For all the headlines – Baby Giro, national champion, early WorldTour promotion – the way Omrzel talks about status in the bunch is still very simple.
He says older riders definitely know who he is now, and yes, they test him. “They know,” he laughed. “When we hit the climbs I’m always there, and they know I’m competitive. Of course they test the limits a bit because I’m young – they like to prod me a little. But in the end, the legs always show who belongs where.”
He’s already being handed leadership too. “This was my first year in that role, and it took some getting used to,” he said. “But when you connect with the guys, when the atmosphere and energy in the team are good and everyone gets along, then it’s not difficult at all.”
And he’s still happy to ride as a helper when asked – a quality that matters in a WorldTour environment where young leaders can arrive loud and entitled. “At the Tours of Slovenia and Croatia I said straight away that I was happy to help others,” Omrzel added. “I know it can sometimes be difficult for older riders when someone younger joins, gives instructions, or maybe rides slightly better, but I think I handle such situations well – and I also know I still have a lot to learn.”
“You learn the most in crisis”
Perhaps the most striking thing about Omrzel is how little of his self-belief sounds performative.

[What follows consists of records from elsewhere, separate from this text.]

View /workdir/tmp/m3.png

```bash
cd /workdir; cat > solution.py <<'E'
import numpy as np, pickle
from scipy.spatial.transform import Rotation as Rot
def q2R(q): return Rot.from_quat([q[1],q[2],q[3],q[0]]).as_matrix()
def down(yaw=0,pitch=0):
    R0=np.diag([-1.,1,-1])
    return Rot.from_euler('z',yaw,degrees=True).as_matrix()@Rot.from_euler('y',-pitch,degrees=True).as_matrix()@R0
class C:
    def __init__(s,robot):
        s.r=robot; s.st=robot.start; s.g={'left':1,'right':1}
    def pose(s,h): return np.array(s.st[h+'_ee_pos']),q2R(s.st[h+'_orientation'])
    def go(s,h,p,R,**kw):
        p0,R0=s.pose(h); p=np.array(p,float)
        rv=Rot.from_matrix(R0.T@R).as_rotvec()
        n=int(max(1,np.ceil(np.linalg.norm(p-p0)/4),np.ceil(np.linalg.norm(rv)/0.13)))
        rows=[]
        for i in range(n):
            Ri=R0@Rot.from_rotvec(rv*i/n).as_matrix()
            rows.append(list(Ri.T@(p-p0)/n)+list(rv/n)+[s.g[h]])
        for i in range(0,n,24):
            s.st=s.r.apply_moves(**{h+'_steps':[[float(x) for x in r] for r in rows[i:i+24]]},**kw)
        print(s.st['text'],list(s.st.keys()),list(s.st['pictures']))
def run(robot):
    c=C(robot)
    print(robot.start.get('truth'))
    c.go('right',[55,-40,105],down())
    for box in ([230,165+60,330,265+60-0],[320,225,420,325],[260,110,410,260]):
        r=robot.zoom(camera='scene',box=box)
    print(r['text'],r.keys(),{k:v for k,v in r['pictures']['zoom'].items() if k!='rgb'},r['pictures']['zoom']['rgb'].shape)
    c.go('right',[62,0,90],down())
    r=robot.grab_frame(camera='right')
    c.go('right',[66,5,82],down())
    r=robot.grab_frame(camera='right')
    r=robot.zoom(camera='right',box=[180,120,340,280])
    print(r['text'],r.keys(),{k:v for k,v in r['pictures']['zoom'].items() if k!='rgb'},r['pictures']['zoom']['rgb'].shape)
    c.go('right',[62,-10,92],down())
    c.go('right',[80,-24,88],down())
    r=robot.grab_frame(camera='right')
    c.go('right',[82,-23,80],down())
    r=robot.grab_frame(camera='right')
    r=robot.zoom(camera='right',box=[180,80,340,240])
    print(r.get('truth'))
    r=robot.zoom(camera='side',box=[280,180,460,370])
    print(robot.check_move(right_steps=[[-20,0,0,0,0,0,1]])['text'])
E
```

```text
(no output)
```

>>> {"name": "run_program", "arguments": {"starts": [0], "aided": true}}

When he talks about form dips, he doesn’t spin them. “I think the moments of disappointment are the most important in sport,” he said. “When everything is going perfectly, nothing feels difficult. But in crisis moments, when you have to fight through it, that’s where you learn and grow the most.”
He said he simply wasn’t at the right point in the form cycle after the Giro Next Gen. “It’s very hard in one season to hit top shape twice,” he explained. “l’Avenir came a bit too soon after the Giro. I didn’t feel great. I had to rebuild.”
Then, quietly, he did. Things “clicked” again at the World Championships and carried into Croatia – exactly the pattern Bahrain Victorious wanted to see from a future GC leader.
The next stepThere are two clear storylines around Jakob Omrzel now. The first is projection: a 19-year-old Slovenian climber, Baby Giro winner, national champion, soon to wear Bahrain Victorious colours at WorldTour level. You don’t have to work hard to find people using the phrase “the next Tadej Pogacar.”
The second is intention: he isn’t in a hurry, but he isn’t casual either. He’s already talking like a rider who thinks in multi-year arcs, not just in podium photos. “If I want to have a high-quality career that also lasts a long time, there’s no harm in waiting a bit longer,” he said. “It’s better to focus on week-long races than to rush into three-week ones.”
And for all the talk of patience, there’s one obvious ambition: to do what Pogacar does – not just on the bike, but in life. “Tadej isn’t the best in the world only because he is an incredible talent,” Omrzel said. “He dedicates all his time to cycling… Everything in his life is structured around cycling: diet, rest, training. He does everything at 100%. That’s why he is the best rider in the world.”